Д. А. Сергеев

Одинокая женщина на пустынном пляже

ЛУННЫЙ ВАЛЬС

― Входи, если не боишься, ― сказала она с лёгкой усмешкой в голосе.

Из открывшейся с тихим скрипом двери повеяло не то погребом, не то старой пыльной кладовой. Евгений оглянулся на прозрачный сад с местами сохранившейся уныло обвисшей листвой на чёрных ветках, четко прорисовавшихся в белесом свете необычайно яркой луны; на видневшийся за садом тёмный пустырь, на далёкие городские кварталы с уютно поблескивавшими рядами жёлтых окон, ― и неожиданно всей своей сущностью почувствовал глубину и объёмность представшего взору пространства. Высоко повисшая светящаяся сфера показалась ему атрибутом циркового представления, в котором иллюзионист плавным движением руки заставляет подняться в воздух ни к чему не прикреплённый шар, мучая незадачливого зрителя осознанием того, что этого не может быть.

Повернувшись к двери, Евгений шагнул через порог в ринувшийся навстречу мрак пустующего дома. Она вошла следом, закрыв за собой дверь. Мрак сгустился, и тревожное, но в то же время до дрожи приятное чувство накатило из тьмы, как дуновение свежего и волнующего морского ветра в тёплую южную ночь.

― Впереди стол, ― неестественно бодрым и звонким голосом сказала она. ― А слева от него дверь. Там высокий порог, смотри не упади, а то мышей моих распугаешь — они здесь привыкли к тишине.

Упоминание о мышах Евгения не смутило, но мысль о том, что здесь могут быть ещё и крысы, мелькнула как-то неприятно. Впрочем, он воздержался от высказывания её вслух.

― Здесь у нас столовая, ― сказала девушка, остановившись в довольно просторной комнате с застеклённой, как у веранды, стеной и, воспользовавшись проникающим сквозь неё призрачным светом, обогнала Евгения, который стоял как вкопанный, глядя на распластавшиеся на стёклах чёрные тени деревьев и вьющуюся вдоль окна голую виноградную лозу.

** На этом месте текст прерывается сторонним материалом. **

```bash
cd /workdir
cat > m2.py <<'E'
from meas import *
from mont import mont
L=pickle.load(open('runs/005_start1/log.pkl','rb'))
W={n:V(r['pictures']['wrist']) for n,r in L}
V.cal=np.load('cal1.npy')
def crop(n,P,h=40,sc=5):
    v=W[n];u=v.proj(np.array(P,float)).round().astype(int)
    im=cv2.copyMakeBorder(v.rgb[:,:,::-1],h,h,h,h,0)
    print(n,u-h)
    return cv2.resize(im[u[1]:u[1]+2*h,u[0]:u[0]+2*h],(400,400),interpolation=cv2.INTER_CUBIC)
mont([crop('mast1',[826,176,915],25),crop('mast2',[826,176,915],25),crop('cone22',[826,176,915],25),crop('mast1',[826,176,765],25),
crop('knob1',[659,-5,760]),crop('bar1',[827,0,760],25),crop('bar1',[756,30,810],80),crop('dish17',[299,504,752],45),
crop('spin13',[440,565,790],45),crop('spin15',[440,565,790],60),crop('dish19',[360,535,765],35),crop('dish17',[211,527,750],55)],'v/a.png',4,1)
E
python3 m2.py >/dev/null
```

― Ужин не готов, ― пошутила она, обернувшись уже в следующей комнате. Она была возбуждённой, весёлой и склонной к шуткам. Евгений тоже не был молчаливым букой, тоже любил пошутить, в том числе и над собой, и никогда не лез в карман за словом. Но теперь у него в голове вдруг что-то замкнуло, и к волнению от присутствия рядом девушки прибавилось ещё какое-то странное, будоражащее, едва уловимое и приятно щекочущее чувство. Да-да: стеклянная веранда, виноградная лоза, качающие последними листьями осенние деревья и этот знакомый запах в доме ― запах запустения и заброшенности. И что-то ещё… Что же? А ч-чёрт! ― всё ещё глядя на деревья за стеной, он ткнулся ногой в высокий порог и чуть не упал. Впереди послышался лёгкий смешок:

― Осторожно, здесь комнаты на разных уровнях.

― Почему? ― машинально спросил Евгений, вновь пытаясь поймать ускользающее знакомое ощущение.

― Не знаю. Наверное, для того чтобы все спотыкались.

Пройдя ещё одну комнату. Они остановились. Здесь явно была гостиная ― большой гулкий зал с тремя высокими окнами, отбрасывающими крестообразные тени на голый деревянный пол, старым, должно быть, очень пыльным диваном и тёмной тумбочкой в углу, на которой стояла образца пятидесятых годов массивная ламповая радиола. С потолка, в центре и по углам покрытого нечётко видным лепным орнаментом, свисала большая мрачная люстра с пустыми патронами.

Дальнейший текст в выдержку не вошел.